Emerging market borrowing boom raises concerns about debt levels

Developing economies borrowed at a breakneck pace at the start of the year after a record-breaking 2020, prompting questions among investors as to whether they are racking up debt problems for the future.

Governments and businesses in developing countries have sold nearly $ 100 billion in bonds so far in January, using the money to fill budget deficits and protect against the economic impact of the coronavirus pandemic, according to Dealogic data. In 2020, they borrowed $ 847 billion.

“We’ve never seen a more loaded start, in terms of issuance since the start of the year, by far,” said Stefan Weiler, regional head of emerging debt capital markets at JPMorgan. “From an issuers perspective, it’s hard to see market conditions improving.

Benin, a small rural country in West Africa that depends on cotton for the bulk of its export earnings, raised € 1 billion this month, equivalent to $ 1.2 billion, with an average yield of 5.4%, more than half a percentage point lower than for a similar and smaller issue in 2019. Consolidate your debt at https://consolidationnow.com/

The country was able to “seize the best market window available,” said Romuald Wadagni, Benin’s Minister of Economy and Finance. He said more than 125 international investors had bid for the bonds and noted that the 31-year bonds had the longest euro-denominated debt maturity ever issued by an African country.

Voracious investor demand for high yielding assets fueled the bond boom. Many want to compensate for very low or negative interest rates in the developed world. Funds investing in developing countries have recorded net inflows for 15 consecutive weeks, including the one that ended on January 22, according to EPFR data.

Yields have also fallen. Those in investment grade debt hit a record low of 2.1%, down from 3.5% at the height of the market collapse last spring, according to data from the Institute of International Finance. The cost of debt for high yield borrowers has fallen below pre-pandemic levels to 5.9% after climbing above 12% last year.

“There is still a lot of liquidity, the search for yield is still very strong,” said Shaniel Ramjee, multi-asset fund manager at Pictet Asset Management. But after almost the entire market has recovered, it is looking for individual countries having problems with Covid-19 and recently sold bonds issued by Brazil and Mexico.

At the height of the pandemic panic last year, investors fear wave of defaults as governments struggled to find money to pay for coronavirus relief.

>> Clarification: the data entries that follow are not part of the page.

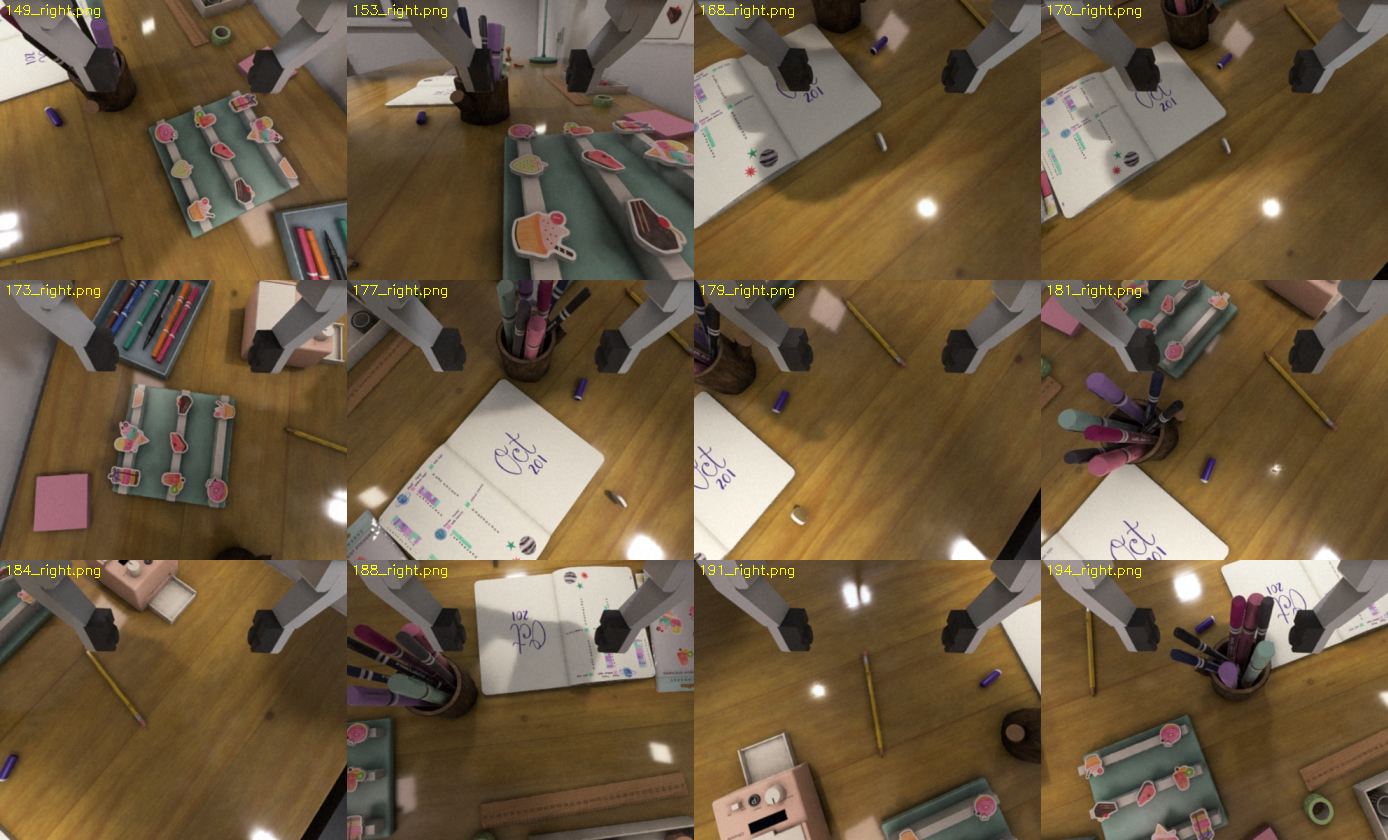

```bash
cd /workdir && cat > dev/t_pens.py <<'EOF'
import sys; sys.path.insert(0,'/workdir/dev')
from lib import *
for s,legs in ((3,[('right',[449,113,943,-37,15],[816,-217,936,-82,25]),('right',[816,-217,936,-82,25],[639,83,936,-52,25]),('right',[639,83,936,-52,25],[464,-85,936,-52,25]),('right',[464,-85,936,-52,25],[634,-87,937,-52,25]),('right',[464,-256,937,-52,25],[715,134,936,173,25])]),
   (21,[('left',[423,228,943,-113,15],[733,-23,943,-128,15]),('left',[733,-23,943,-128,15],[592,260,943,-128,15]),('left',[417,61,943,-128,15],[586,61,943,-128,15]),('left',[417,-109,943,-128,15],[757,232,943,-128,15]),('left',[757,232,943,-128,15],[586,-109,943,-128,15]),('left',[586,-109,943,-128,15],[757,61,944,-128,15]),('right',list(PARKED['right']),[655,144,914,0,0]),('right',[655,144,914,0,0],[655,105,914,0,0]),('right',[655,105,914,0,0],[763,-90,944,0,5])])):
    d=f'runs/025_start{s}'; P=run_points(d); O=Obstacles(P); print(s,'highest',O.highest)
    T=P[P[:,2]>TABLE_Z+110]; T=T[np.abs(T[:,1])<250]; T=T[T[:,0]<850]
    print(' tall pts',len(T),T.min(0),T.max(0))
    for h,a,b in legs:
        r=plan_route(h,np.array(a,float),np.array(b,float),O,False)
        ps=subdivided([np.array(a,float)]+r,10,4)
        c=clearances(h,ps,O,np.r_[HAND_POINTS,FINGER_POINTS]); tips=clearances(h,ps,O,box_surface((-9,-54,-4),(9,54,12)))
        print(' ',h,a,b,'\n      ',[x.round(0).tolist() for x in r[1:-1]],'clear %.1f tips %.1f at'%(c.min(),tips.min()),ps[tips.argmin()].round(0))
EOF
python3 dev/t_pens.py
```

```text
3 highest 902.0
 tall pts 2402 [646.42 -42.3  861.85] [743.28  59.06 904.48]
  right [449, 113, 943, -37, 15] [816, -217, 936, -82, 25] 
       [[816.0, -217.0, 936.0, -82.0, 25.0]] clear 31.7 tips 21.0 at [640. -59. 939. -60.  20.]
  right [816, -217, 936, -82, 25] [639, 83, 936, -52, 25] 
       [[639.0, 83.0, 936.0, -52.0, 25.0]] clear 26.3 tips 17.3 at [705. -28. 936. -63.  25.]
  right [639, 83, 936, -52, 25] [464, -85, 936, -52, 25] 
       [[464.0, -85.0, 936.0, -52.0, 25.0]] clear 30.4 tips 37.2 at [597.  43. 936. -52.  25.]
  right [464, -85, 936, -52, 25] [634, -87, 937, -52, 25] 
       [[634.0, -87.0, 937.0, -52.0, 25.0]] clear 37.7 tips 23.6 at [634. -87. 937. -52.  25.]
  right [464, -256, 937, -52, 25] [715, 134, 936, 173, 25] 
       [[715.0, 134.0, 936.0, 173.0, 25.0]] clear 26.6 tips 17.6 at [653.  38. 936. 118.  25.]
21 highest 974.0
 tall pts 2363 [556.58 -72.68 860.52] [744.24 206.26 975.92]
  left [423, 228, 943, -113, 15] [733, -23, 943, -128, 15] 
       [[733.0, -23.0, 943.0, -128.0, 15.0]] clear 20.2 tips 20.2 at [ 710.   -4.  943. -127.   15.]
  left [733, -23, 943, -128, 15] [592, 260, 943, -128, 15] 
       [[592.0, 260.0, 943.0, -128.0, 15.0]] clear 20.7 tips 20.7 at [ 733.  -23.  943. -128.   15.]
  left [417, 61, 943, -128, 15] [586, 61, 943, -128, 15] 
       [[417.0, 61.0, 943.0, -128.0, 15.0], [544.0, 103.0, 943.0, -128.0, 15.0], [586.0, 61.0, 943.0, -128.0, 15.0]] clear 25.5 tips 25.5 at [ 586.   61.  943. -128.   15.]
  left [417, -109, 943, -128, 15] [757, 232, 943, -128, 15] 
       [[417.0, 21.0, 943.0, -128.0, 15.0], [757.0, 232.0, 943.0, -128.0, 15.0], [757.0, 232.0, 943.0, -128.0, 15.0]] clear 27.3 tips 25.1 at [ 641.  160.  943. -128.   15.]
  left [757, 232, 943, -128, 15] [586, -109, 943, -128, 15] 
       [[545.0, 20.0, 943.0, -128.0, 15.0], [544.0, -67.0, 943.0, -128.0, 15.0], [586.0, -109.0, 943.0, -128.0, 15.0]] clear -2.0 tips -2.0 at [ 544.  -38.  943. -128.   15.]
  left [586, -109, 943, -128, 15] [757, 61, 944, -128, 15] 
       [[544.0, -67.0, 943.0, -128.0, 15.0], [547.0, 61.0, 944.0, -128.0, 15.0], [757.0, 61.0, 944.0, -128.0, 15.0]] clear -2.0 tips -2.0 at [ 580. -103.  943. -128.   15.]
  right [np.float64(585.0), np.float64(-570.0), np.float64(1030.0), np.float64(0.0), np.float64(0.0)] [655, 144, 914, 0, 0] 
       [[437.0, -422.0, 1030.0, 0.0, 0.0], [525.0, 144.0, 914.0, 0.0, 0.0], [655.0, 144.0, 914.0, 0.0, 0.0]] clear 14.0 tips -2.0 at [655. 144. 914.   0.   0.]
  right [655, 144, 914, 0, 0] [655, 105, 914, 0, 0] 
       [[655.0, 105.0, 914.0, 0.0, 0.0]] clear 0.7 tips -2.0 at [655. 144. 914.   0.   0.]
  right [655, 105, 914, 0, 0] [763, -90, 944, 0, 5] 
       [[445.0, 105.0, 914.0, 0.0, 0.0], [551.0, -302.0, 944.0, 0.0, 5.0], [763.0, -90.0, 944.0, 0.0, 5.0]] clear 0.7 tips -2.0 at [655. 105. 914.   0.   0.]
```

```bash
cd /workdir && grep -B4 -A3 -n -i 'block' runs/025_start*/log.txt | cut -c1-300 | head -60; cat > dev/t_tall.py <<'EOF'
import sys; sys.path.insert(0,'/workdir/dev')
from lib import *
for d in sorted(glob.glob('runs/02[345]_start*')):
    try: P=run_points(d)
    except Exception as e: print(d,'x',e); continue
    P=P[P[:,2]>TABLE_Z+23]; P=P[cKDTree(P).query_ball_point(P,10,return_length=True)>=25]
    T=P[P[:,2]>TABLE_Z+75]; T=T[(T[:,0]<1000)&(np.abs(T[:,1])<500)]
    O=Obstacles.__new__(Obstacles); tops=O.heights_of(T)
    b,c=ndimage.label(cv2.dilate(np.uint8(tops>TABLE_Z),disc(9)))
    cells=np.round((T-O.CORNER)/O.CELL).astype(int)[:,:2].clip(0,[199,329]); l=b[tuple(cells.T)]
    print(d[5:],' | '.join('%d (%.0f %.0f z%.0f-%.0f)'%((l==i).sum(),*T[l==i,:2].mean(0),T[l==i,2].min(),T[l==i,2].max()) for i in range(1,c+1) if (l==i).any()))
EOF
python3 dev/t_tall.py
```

A drop in commodity prices has added to the concerns of countries whose fortunes are tied to the price of crude or other commodities.

Since then, markets have recovered and the dollar has weakened significantly, making it easier to repay dollar-denominated debts.

Oman and Bahrain recently issued $ 3.25 billion and $ 2 billion, respectively, at record returns, although both are seen as economic weak links in the oil-rich Middle East.

Bahrain needed a bailout from Saudi Arabia in 2018, while Oman’s economy was on a downward trajectory even before the pandemic hit. Its gross domestic product declined 0.8% in 2019 and likely contracted another 10% in 2020, according to the International Monetary Fund. Meanwhile, its public debt has skyrocketed from 5% of GDP in 2014 to 80% last year.

Even Zambia, which defaults on its dollar-denominated bonds in November and has not yet agreed with its investors on restructuring, is getting more debt, albeit in a less traditional way. Zambian state-owned company ZCCM bought copper mine from resource company

Glencore

PLC on January 19. Glencore has loaned the Zambian company $ 1.5 billion which will be repaid with the mine’s income.

“When Zambia clearly has a serious debt problem, it keeps spending. This is a real concern, ”said Spencer Jones, adviser to a committee of Zambian bondholders. The borrowing potentially reduces what is available for Zambia’s defaulted bonds.

Some market watchers are now worried that the mistakes of the past will be repeated.

“We saw this same movie in the early 2010s. The dollar was expected to stay weak for a long time. This triggered a significant build-up of debt by emerging economies, ”said Emre Tiftik, research director at the Institute of International Finance.

Instead, in 2013, growth and inflation sparked questions about when the Federal Reserve would start cutting its monetary stimulus, triggering what has come to be known as the taper tantrum. US bond yields rose sharply and the dollar strengthened, catalyzing massive outflows from emerging markets.